Ambiguity is a communication strategy that allows the other party to create and maintain their own stories about how an interaction is going to go. This is extremely effective in a variety of business and interpersonal situations. It can provide flexibility and allow each party in the communication to do their own work in making sense of the interaction. There are books and articles on this strategy, lauding it as a way for organizations to avoid pigeonholing themselves in a changing world.

Ambiguity certainly has its appeal as a business strategy.

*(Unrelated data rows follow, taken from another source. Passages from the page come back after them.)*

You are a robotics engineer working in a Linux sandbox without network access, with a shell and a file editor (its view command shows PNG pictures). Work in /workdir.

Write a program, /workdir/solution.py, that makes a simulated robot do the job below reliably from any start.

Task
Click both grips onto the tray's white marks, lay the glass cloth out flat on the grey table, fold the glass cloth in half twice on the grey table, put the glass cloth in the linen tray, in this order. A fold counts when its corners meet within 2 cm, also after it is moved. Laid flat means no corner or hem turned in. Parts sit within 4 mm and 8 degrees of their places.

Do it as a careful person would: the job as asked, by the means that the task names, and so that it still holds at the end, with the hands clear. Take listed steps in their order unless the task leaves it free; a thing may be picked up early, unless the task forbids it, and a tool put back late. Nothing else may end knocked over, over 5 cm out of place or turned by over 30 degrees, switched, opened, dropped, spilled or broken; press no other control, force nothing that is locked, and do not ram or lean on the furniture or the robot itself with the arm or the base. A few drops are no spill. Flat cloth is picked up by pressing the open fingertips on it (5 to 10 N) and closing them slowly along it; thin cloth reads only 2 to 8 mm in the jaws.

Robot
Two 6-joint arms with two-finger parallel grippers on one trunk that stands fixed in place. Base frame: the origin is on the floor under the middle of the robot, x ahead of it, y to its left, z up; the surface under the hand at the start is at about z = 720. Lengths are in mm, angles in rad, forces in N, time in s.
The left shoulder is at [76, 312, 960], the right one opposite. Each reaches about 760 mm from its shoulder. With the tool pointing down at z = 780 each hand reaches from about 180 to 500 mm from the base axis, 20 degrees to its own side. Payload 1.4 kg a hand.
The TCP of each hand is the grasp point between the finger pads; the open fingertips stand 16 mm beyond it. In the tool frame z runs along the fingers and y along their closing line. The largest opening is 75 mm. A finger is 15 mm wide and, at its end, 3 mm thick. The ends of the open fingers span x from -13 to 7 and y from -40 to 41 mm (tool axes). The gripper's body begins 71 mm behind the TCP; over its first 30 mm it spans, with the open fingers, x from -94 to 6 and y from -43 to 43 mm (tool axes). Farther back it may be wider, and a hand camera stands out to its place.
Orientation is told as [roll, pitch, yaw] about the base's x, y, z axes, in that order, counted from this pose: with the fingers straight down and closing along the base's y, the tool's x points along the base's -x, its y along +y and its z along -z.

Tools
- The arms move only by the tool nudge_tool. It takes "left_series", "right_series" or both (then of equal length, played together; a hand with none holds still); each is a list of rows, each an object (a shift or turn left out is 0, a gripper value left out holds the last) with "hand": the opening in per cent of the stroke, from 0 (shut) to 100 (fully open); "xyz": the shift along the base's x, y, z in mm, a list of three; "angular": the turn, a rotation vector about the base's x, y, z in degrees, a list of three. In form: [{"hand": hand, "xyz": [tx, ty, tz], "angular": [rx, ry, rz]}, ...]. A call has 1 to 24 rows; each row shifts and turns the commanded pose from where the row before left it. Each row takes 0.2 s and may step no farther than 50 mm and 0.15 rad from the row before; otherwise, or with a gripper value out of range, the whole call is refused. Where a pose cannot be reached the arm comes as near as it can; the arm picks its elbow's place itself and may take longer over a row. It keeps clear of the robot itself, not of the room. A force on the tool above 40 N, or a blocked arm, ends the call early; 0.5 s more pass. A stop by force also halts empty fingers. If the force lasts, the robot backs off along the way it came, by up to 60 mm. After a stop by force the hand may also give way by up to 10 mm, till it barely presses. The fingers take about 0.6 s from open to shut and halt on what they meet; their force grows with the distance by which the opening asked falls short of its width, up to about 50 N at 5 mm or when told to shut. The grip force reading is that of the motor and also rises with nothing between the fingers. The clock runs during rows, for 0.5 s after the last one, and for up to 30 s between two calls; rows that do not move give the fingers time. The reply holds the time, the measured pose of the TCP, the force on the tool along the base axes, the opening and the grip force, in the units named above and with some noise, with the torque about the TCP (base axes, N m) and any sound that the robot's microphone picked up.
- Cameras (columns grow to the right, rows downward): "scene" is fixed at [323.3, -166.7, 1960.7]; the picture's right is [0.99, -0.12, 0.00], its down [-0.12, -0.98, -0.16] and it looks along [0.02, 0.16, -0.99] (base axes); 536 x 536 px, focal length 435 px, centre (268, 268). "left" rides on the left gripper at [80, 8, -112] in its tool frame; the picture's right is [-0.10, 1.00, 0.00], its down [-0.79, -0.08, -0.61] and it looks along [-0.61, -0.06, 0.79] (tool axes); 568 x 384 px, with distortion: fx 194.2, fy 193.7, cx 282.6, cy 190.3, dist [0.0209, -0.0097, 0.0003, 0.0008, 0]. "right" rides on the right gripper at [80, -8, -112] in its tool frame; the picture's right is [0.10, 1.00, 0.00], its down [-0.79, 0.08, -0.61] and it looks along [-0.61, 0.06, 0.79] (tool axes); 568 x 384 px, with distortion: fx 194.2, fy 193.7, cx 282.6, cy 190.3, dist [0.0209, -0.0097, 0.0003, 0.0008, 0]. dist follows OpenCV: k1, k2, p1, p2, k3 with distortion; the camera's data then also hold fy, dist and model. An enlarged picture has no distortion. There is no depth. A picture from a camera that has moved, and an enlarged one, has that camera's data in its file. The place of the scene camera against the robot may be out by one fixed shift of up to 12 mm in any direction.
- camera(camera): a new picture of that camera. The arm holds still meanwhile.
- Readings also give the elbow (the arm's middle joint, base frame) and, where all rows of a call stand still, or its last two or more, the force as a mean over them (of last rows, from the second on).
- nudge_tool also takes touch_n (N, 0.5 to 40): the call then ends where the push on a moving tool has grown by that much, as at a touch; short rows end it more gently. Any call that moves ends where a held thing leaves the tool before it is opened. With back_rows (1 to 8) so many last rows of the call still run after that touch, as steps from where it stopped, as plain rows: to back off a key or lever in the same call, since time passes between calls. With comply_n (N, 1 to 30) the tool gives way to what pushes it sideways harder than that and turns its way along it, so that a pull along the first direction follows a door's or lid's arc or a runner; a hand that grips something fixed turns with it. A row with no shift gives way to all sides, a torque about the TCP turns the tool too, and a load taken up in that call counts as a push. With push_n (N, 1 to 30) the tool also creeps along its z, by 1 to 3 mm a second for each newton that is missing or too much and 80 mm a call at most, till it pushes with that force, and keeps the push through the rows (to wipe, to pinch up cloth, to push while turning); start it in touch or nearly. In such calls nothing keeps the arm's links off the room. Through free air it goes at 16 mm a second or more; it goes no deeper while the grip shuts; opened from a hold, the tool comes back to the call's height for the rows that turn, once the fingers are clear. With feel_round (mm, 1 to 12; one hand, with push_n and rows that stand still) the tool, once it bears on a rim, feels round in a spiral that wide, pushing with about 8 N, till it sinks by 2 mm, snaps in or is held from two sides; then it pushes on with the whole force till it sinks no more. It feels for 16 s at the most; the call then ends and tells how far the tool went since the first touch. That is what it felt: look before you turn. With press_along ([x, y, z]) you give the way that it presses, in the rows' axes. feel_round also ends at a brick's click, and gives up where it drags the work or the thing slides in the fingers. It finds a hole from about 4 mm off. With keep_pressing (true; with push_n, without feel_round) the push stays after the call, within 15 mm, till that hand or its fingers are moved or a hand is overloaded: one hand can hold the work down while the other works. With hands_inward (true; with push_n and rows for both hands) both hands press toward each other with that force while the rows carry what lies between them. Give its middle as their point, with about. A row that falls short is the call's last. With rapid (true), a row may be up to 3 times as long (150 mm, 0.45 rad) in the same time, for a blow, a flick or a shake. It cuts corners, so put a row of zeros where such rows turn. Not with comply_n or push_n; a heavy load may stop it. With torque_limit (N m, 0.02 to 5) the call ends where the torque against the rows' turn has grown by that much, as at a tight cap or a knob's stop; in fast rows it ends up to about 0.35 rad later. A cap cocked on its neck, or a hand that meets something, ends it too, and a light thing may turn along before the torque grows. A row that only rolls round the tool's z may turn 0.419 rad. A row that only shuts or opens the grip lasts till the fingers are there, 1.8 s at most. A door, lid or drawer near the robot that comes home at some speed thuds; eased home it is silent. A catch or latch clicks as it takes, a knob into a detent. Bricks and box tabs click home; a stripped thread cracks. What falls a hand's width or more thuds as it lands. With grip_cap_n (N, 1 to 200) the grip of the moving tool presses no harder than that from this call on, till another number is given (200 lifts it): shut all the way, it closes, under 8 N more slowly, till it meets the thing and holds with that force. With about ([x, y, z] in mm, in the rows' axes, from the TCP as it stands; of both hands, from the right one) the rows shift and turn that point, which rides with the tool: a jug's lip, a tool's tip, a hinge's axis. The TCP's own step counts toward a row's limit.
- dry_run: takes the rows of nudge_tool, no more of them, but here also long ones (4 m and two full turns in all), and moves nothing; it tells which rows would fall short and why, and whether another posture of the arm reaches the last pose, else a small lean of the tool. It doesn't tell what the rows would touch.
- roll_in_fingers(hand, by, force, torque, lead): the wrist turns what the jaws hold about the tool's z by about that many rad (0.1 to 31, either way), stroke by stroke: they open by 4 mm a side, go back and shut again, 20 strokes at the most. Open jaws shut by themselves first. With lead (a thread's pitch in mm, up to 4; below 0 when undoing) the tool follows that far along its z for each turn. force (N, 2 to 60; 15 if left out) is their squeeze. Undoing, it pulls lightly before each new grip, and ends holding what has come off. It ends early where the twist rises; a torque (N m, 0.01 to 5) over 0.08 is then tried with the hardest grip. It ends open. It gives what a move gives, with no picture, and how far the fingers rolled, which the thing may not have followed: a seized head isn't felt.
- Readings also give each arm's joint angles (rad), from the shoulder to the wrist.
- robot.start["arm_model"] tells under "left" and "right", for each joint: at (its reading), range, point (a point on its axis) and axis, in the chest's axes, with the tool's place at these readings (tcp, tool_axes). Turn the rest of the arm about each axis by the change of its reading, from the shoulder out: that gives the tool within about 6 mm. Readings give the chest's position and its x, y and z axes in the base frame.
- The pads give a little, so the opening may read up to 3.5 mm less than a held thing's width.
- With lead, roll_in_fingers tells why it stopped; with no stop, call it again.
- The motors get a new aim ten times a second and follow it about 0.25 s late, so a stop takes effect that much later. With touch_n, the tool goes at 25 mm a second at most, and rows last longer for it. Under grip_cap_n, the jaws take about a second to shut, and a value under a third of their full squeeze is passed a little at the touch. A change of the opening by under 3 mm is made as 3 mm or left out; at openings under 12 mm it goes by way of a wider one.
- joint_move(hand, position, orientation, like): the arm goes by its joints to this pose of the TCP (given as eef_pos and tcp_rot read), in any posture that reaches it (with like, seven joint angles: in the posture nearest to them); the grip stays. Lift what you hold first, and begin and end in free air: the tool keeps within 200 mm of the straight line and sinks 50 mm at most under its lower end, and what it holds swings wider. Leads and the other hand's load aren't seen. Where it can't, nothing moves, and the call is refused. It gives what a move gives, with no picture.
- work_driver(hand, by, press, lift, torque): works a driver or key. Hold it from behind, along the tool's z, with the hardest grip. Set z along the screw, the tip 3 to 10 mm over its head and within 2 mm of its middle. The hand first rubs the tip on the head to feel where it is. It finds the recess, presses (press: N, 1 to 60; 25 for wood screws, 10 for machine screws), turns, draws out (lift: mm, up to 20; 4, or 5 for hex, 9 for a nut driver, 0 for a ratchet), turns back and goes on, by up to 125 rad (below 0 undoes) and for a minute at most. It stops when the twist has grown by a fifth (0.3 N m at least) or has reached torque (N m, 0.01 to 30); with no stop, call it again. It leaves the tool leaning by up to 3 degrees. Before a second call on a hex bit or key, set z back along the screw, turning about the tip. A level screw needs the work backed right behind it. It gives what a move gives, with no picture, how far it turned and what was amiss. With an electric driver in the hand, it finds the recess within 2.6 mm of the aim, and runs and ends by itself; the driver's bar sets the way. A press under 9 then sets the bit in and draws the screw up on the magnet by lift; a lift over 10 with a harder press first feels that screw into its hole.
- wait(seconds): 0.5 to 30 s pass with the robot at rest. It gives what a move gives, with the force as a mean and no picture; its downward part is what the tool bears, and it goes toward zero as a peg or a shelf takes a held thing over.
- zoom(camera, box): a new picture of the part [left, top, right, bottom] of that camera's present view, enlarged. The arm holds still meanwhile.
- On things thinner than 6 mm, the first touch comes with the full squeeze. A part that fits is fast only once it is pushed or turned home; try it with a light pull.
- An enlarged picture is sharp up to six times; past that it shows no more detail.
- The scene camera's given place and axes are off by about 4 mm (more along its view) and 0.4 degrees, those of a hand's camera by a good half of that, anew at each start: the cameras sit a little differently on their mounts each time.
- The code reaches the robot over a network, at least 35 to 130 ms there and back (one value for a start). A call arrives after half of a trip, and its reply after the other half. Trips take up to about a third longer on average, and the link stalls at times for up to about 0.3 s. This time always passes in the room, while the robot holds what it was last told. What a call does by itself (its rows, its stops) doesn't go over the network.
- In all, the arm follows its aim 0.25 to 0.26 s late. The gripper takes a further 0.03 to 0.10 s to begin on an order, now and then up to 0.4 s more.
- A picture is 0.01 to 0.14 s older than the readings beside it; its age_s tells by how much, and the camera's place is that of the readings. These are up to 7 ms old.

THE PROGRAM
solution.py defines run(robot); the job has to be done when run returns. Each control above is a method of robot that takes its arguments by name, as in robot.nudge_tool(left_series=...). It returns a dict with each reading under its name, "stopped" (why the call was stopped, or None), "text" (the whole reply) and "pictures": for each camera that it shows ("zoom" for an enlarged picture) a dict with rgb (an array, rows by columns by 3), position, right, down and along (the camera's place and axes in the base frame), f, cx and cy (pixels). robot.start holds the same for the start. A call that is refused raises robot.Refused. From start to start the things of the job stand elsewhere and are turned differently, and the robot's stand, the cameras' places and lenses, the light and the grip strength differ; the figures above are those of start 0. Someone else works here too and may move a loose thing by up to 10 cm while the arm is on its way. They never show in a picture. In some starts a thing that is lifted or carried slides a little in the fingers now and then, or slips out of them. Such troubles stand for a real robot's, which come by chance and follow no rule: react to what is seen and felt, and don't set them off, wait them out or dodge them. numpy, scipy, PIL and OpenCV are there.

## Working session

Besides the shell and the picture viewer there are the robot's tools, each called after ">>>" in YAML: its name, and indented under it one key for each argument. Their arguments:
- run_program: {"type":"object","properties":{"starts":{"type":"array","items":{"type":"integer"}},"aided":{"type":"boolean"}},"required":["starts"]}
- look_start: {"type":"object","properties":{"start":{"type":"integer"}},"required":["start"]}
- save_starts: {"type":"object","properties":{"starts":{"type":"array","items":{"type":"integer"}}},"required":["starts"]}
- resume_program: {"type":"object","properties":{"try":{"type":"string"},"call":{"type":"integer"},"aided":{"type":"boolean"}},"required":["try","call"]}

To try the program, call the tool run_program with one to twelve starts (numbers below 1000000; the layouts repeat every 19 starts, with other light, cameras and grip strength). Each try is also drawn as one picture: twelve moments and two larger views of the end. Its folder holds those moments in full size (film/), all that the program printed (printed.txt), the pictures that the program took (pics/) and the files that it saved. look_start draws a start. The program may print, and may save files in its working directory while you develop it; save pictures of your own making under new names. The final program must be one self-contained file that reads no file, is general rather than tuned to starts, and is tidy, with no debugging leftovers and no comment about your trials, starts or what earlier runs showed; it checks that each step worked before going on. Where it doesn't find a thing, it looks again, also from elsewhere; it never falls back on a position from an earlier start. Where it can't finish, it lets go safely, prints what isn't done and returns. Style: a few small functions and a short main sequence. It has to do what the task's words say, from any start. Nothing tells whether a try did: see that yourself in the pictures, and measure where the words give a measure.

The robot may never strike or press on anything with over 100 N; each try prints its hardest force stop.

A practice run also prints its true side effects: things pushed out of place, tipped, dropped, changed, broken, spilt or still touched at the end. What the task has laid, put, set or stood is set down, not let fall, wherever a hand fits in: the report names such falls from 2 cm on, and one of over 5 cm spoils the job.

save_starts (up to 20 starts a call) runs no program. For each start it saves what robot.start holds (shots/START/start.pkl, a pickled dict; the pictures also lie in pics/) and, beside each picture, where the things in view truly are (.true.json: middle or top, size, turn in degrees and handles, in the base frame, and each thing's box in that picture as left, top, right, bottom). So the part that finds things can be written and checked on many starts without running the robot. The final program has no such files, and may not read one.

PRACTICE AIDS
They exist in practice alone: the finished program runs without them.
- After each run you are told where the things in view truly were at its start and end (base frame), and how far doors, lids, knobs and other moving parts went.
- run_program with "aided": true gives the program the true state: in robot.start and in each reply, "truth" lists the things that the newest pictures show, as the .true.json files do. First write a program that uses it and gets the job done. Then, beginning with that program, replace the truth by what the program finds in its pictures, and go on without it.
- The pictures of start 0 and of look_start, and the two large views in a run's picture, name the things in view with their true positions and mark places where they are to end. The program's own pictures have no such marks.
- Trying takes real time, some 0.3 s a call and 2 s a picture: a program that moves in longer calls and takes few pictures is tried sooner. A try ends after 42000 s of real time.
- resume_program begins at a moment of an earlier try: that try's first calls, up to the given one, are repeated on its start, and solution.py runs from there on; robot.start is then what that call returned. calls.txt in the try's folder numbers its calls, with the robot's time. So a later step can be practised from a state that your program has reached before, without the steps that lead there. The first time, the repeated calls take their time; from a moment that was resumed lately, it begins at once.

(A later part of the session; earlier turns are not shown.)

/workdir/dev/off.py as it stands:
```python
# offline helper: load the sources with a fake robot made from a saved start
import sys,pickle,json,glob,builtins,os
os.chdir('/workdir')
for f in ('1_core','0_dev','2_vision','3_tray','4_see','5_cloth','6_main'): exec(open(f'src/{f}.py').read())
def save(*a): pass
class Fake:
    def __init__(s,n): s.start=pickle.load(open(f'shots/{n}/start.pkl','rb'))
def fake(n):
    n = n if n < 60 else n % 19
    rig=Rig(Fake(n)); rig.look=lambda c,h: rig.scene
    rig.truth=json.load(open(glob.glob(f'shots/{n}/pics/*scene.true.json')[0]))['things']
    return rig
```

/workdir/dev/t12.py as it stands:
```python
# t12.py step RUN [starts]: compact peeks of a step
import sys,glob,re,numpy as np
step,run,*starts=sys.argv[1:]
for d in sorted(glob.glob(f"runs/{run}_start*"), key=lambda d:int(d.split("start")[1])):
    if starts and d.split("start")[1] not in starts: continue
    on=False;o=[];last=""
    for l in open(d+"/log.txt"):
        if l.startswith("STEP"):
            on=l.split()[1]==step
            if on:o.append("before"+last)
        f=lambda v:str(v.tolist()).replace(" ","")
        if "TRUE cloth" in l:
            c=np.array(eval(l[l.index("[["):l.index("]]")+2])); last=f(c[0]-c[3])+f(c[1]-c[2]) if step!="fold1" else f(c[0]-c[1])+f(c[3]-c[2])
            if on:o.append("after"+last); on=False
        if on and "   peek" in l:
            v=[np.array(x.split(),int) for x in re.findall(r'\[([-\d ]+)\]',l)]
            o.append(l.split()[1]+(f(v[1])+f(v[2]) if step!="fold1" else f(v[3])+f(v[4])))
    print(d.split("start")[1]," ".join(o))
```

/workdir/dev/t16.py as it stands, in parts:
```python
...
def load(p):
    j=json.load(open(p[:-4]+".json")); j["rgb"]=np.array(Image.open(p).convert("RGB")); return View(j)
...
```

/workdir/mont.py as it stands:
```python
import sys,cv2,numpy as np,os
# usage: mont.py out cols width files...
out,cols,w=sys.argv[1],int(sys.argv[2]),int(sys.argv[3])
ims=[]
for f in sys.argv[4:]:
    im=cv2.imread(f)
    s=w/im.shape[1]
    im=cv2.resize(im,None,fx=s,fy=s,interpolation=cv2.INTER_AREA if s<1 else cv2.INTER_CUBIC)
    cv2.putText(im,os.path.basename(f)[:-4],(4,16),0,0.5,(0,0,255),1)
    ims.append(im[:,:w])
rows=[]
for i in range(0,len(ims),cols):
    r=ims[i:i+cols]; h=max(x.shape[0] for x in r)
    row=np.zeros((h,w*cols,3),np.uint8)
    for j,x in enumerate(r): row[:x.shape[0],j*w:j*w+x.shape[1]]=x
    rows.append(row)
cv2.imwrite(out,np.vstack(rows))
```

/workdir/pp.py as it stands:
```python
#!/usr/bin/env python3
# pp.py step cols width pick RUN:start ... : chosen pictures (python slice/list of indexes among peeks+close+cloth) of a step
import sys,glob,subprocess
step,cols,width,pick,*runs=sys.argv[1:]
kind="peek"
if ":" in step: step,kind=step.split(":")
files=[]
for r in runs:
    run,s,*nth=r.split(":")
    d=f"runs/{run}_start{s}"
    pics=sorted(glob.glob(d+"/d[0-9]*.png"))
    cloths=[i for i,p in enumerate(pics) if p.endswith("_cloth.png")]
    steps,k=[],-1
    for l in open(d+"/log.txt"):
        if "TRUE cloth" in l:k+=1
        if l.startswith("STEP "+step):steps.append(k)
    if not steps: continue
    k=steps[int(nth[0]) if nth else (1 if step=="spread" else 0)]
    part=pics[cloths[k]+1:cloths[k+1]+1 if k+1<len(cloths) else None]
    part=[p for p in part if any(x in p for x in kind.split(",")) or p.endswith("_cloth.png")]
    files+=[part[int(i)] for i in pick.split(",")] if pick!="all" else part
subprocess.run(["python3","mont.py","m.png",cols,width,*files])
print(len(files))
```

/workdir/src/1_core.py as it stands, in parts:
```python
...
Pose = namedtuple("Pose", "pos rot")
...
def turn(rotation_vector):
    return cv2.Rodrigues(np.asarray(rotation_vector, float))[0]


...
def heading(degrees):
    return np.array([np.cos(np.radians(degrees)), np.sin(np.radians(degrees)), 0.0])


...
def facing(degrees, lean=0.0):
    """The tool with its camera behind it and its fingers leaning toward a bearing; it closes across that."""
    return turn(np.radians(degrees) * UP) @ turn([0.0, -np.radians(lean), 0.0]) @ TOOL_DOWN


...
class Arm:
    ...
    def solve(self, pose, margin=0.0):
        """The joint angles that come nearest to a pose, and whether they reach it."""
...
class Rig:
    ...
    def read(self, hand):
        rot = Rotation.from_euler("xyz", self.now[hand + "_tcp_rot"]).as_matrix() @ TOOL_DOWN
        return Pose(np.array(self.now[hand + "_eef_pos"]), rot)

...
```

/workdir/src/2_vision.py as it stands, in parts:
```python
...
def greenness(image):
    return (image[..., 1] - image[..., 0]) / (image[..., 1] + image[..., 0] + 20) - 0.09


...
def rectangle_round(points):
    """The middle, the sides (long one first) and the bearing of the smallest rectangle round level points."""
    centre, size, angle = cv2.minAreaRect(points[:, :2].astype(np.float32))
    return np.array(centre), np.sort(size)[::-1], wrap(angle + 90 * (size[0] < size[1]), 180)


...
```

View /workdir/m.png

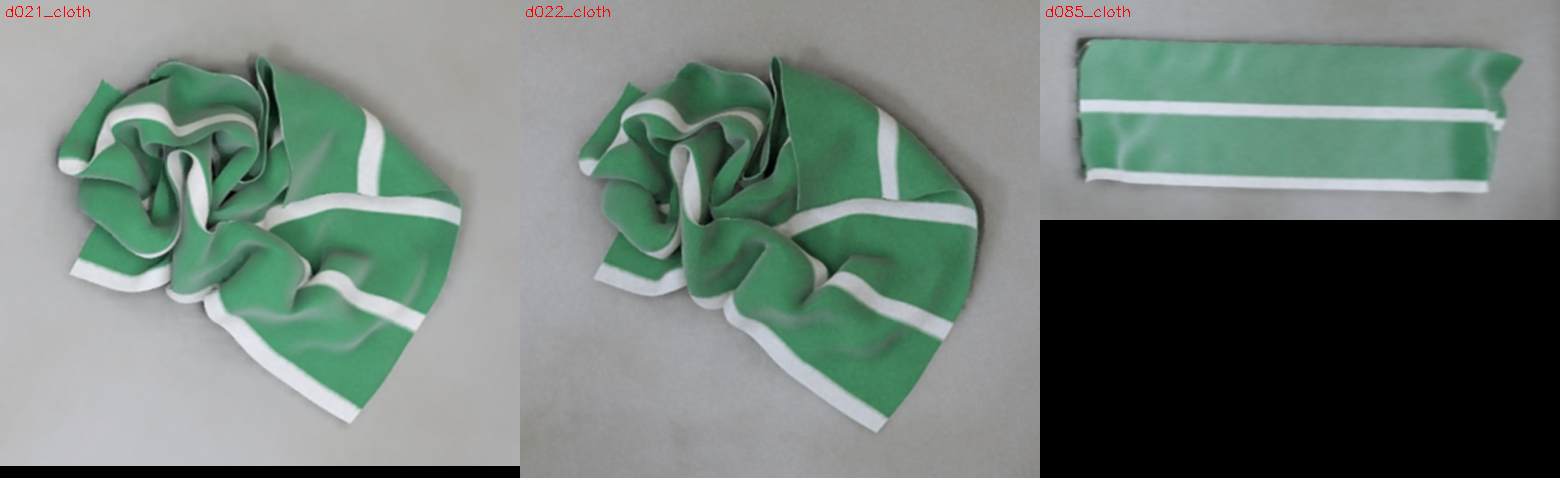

There are lots of people doing this work who are ambiguous enough to draw in clients who want to preserve the possibility in their minds that sexual interaction isn’t completely off the table, even if it is. This might well be a smarter strategy than what I’m trying to do.

My Dubious Decision to Continue with Clarity

But I’m intentionally trying to do something different. I want Holding Space to be intentionally, unambiguously, and openly platonic. I want my clients to know up front that I am focused on the therapeutic benefits of platonic touch. I want my clients to know that they are paying me for emotional and nurturing labor, and I want them to value and serve the parts of themselves that need to be nurtured and cared for in that way.

Too much of our culture implies that value is tied to sex appeal (and so inherently to virility and the culture’s ideas about attractiveness.) We don’t make space for needing to manage our physical and emotional health. We don’t pay attention to what would help us to heal and feel whole. Clearly valuing the nurturing of my clients, rather than leaving open the possibility that the “real goal” is sexual is apparently kind of a buzz kill.

Which is sad, really, because cuddle buzz is nearly as good as yoga buzz in terms of having a beneficial, healing effect on the body.

I want Holding Space to be part of the effort to change those things, so I continue my dubious strategy of not accepting tips, and of requiring my clients to explicitly agree to my client agreement before we schedule a session. I understand that this thing where clients are interested until I’m clear about what I’m offering is going to keep happening. But it’s the only way I know to do this work in the way that speaks to me.

I wish I knew how to reach more clients, to create an environment where more people could have those experiences. If you’re looking to spend some time in the healing rest and digest state, I hope you’ll be able to overcome the challenges posed by clarity and give it a try anyway.